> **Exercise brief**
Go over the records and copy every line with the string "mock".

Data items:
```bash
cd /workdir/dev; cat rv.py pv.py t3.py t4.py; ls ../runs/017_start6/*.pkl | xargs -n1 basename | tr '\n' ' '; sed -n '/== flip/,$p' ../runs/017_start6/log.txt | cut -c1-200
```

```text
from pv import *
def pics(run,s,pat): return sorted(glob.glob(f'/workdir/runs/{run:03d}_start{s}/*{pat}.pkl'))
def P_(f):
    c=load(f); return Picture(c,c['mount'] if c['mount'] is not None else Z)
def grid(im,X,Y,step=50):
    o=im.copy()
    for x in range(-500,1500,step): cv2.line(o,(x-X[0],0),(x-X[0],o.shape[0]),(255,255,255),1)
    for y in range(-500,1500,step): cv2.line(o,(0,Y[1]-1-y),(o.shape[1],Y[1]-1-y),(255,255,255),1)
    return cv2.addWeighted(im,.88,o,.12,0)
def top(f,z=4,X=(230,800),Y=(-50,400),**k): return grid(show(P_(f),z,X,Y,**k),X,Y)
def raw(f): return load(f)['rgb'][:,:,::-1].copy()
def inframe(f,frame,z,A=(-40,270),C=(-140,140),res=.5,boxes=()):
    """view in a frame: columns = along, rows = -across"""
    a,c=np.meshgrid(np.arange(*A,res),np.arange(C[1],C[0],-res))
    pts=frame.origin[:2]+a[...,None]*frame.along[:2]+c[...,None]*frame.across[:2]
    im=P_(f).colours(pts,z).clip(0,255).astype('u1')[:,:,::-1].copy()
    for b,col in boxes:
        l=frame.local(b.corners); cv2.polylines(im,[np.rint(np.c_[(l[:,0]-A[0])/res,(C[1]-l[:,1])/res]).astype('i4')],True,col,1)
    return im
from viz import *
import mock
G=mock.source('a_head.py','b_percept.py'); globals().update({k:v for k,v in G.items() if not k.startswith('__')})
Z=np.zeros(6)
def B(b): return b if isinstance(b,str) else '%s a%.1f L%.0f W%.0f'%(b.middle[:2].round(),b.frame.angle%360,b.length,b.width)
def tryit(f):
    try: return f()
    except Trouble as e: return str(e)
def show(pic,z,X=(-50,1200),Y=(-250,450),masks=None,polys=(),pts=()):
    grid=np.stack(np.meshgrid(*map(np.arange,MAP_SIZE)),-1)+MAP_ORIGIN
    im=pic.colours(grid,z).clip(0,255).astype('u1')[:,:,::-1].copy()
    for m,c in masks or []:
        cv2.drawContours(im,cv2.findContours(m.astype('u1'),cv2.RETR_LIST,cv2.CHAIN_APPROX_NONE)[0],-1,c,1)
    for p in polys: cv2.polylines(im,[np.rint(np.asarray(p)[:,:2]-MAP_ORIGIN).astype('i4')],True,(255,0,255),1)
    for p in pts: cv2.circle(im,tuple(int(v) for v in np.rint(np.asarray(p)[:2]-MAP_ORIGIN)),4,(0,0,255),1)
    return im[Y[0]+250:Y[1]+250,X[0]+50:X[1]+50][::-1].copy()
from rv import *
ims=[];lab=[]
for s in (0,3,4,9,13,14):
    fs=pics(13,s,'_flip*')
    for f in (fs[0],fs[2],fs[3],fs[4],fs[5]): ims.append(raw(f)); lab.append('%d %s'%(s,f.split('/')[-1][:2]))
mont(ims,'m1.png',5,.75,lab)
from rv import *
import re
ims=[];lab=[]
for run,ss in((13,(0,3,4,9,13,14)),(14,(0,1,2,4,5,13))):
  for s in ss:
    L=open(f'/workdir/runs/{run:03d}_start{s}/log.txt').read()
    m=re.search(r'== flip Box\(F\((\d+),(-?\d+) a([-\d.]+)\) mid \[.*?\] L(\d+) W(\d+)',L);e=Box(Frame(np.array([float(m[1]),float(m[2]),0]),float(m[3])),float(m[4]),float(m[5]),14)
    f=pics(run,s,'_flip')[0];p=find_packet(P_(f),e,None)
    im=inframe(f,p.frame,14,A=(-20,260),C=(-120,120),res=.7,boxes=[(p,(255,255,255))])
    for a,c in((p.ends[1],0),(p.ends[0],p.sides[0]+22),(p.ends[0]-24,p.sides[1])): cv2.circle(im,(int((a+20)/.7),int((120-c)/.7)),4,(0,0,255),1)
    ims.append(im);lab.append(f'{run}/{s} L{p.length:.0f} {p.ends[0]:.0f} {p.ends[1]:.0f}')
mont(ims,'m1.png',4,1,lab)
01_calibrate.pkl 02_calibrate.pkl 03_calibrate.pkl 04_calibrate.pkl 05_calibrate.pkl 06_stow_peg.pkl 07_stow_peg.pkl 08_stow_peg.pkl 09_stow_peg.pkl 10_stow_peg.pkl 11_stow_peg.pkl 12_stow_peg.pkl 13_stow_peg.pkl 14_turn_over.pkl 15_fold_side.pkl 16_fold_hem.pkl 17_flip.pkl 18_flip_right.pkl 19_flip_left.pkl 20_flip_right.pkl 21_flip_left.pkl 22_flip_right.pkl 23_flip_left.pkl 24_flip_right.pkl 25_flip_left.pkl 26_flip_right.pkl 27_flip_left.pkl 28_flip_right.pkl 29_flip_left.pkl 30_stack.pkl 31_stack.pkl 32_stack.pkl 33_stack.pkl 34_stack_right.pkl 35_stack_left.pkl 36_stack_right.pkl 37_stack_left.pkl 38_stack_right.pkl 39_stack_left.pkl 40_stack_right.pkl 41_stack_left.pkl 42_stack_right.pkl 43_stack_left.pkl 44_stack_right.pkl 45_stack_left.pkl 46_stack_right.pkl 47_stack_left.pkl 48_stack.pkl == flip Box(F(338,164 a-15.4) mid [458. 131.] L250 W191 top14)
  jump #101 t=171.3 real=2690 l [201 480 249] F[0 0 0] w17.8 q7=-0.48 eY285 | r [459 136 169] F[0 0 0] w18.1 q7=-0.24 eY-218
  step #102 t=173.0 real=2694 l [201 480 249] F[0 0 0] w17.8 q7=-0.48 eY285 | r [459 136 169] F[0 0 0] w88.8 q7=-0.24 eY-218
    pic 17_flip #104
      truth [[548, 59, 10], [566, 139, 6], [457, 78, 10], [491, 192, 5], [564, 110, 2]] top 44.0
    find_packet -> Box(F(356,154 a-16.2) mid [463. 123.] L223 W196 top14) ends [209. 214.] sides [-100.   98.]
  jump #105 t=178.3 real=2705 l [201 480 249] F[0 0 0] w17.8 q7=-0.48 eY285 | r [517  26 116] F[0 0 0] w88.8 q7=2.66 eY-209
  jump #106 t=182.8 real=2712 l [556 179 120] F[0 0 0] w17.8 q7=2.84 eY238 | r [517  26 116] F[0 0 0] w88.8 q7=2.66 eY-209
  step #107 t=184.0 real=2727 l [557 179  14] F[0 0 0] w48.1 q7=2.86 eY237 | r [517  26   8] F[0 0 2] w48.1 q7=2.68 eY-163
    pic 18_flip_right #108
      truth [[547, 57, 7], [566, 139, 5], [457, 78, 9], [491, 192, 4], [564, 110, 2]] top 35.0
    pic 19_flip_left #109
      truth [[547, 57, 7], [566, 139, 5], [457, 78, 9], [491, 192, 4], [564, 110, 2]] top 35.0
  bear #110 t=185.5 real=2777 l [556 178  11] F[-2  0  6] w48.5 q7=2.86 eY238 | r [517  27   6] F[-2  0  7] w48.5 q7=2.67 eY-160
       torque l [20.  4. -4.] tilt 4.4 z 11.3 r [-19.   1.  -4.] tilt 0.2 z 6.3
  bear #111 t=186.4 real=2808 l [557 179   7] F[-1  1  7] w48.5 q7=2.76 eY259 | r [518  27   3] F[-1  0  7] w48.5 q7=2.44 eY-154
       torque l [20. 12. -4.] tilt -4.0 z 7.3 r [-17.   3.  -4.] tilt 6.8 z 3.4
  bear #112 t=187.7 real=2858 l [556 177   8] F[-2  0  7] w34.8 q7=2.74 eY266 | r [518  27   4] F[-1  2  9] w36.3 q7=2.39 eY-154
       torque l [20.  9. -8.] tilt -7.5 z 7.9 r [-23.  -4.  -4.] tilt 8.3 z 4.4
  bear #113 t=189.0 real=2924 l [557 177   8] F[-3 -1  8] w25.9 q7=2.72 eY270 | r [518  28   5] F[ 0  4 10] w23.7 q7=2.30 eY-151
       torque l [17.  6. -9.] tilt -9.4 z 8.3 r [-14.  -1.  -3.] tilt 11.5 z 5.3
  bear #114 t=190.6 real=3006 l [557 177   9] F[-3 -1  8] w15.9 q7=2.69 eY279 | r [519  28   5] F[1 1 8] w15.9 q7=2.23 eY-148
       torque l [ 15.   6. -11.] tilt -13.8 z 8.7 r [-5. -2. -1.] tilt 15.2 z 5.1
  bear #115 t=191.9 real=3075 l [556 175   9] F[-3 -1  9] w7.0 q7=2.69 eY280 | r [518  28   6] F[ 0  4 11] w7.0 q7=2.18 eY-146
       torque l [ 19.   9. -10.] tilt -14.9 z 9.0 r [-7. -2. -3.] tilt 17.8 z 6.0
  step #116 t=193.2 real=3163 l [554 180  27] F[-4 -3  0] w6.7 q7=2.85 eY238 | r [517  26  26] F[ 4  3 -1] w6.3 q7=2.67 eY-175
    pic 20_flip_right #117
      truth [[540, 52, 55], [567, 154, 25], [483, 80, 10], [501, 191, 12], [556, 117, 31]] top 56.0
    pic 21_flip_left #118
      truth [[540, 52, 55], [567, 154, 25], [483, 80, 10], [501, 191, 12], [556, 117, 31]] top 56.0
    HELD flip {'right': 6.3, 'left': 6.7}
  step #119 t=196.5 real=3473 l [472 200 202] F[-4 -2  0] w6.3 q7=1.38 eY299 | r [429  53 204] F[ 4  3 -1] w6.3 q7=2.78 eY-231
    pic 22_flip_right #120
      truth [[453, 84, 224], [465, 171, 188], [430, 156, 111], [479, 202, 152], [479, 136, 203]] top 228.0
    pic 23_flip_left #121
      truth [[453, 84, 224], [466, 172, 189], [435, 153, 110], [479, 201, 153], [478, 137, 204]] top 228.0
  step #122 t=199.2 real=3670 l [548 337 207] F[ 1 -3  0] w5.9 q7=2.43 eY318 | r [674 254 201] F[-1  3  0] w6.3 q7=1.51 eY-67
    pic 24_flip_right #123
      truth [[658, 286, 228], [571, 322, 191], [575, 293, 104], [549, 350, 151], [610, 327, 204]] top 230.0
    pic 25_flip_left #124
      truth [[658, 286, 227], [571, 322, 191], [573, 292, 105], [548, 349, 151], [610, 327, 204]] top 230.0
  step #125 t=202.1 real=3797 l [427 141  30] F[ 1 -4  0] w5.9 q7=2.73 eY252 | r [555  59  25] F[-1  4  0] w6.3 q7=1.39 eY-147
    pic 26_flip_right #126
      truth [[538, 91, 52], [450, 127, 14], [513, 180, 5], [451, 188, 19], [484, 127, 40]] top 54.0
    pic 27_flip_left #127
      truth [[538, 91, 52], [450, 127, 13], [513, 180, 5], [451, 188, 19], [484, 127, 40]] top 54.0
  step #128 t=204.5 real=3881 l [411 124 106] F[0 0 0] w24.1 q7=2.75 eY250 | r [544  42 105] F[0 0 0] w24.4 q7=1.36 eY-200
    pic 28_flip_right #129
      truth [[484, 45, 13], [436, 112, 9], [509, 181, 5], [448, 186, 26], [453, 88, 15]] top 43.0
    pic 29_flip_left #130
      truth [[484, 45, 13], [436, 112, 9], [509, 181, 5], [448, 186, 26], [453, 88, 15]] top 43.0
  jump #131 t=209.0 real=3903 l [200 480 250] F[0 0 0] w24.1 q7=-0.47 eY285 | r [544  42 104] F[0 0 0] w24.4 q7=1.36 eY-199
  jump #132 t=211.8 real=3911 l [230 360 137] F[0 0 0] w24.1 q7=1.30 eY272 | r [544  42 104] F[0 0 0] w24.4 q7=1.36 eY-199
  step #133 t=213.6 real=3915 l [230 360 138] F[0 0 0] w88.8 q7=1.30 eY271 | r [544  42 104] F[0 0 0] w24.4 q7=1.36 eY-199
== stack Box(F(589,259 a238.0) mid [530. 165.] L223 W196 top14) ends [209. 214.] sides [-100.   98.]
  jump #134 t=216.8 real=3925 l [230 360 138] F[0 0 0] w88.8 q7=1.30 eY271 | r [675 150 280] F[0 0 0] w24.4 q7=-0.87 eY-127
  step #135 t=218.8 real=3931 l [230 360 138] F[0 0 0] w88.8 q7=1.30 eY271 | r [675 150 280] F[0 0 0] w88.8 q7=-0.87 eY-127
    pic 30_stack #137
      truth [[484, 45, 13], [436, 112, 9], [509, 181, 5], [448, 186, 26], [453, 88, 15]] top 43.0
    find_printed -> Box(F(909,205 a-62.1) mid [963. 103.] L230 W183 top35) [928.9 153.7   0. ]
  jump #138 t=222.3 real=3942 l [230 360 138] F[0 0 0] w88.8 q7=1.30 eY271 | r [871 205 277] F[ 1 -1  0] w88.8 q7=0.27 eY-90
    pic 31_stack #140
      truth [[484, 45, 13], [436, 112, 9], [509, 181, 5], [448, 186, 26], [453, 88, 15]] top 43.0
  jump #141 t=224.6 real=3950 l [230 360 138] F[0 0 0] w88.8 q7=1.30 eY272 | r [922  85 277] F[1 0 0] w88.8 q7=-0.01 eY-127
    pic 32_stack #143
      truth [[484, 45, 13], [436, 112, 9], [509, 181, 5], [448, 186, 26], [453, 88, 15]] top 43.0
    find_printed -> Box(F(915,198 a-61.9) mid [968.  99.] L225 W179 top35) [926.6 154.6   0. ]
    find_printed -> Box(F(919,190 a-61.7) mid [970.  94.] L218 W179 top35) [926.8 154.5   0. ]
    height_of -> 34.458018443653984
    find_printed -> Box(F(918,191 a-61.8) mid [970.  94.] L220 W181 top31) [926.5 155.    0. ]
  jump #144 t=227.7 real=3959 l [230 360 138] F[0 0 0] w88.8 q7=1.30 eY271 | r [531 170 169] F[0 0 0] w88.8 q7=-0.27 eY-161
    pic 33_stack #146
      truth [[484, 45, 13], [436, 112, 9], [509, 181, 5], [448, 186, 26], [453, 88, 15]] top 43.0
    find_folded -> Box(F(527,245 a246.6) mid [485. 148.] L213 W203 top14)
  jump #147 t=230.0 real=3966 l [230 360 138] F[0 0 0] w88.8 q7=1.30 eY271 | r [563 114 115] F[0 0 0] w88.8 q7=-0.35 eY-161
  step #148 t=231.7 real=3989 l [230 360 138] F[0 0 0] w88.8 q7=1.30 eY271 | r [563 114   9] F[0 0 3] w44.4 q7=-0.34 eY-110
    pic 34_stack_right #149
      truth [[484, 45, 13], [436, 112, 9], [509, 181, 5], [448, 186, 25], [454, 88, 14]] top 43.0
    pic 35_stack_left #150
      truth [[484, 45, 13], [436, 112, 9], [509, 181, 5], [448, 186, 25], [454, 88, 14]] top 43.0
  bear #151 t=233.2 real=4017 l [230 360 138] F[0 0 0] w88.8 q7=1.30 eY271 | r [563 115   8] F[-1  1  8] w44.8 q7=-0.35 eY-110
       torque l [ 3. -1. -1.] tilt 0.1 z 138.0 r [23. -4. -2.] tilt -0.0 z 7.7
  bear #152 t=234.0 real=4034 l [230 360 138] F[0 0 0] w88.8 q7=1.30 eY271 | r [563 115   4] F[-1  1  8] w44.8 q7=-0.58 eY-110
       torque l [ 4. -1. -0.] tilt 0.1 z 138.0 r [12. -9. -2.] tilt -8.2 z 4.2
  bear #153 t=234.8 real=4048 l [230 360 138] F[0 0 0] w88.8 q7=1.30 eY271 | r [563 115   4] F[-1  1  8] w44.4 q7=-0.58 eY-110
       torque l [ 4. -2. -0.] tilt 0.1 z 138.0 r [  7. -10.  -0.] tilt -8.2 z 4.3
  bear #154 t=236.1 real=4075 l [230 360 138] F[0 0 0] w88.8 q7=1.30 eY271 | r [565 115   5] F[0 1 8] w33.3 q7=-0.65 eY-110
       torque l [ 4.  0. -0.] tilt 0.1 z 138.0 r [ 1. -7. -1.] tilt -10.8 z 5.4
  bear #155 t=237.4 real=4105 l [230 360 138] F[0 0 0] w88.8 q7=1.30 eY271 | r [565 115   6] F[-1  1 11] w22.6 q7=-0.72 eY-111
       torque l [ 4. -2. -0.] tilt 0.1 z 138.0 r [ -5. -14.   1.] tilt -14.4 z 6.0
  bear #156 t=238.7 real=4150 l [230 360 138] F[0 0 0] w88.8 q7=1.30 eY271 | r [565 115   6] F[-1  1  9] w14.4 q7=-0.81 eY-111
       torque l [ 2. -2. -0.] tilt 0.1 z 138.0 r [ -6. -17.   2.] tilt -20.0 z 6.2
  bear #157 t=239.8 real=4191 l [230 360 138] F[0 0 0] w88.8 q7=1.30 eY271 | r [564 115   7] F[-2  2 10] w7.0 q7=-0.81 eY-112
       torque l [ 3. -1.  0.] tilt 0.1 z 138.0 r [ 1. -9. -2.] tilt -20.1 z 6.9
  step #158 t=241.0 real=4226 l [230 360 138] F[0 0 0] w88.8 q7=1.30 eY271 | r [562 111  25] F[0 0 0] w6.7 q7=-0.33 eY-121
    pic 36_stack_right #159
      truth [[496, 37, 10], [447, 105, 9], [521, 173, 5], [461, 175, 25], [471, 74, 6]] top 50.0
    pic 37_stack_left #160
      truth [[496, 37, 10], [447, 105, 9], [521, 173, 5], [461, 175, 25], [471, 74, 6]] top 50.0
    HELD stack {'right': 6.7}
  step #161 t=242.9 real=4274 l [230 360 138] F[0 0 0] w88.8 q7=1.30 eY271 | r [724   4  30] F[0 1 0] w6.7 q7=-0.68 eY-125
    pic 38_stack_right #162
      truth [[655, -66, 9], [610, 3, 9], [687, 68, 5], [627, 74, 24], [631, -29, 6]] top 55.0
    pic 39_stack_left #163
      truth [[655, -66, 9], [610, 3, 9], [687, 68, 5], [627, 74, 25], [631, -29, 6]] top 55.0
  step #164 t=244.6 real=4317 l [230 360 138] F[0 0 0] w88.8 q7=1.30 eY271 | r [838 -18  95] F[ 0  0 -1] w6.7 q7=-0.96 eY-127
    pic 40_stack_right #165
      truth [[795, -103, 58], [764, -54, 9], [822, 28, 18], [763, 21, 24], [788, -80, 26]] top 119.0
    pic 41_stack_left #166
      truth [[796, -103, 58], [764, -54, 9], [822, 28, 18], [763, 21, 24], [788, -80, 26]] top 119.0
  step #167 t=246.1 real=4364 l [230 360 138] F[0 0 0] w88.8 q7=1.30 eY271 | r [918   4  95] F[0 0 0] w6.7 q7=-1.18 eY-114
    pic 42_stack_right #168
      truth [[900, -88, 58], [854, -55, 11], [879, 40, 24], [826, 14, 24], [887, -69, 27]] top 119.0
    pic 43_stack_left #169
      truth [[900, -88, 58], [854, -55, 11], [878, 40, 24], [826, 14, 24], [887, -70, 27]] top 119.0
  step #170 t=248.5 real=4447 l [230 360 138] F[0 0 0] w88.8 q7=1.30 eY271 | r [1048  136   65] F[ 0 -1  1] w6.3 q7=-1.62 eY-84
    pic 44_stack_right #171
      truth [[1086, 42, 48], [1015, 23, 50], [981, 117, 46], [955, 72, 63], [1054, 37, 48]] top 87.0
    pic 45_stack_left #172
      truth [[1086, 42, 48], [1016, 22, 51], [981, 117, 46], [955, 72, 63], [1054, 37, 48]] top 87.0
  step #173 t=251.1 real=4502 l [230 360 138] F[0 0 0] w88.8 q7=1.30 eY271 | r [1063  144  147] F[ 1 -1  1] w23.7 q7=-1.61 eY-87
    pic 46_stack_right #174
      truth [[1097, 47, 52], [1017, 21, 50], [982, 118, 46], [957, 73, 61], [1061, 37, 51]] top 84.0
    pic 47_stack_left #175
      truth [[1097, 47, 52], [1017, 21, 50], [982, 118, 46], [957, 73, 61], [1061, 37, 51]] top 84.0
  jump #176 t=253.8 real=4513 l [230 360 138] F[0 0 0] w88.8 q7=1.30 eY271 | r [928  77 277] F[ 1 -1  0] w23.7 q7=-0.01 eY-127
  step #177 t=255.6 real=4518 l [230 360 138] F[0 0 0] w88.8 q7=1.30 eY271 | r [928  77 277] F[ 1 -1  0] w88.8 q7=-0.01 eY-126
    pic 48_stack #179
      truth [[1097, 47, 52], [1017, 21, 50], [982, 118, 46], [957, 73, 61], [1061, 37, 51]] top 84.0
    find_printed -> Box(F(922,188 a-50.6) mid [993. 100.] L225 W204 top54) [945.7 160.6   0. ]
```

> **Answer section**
import mock
G=mock.source('a_head.py','b_percept.py'); globals().update({k:v for k,v in G.items() if not k.startswith('__')})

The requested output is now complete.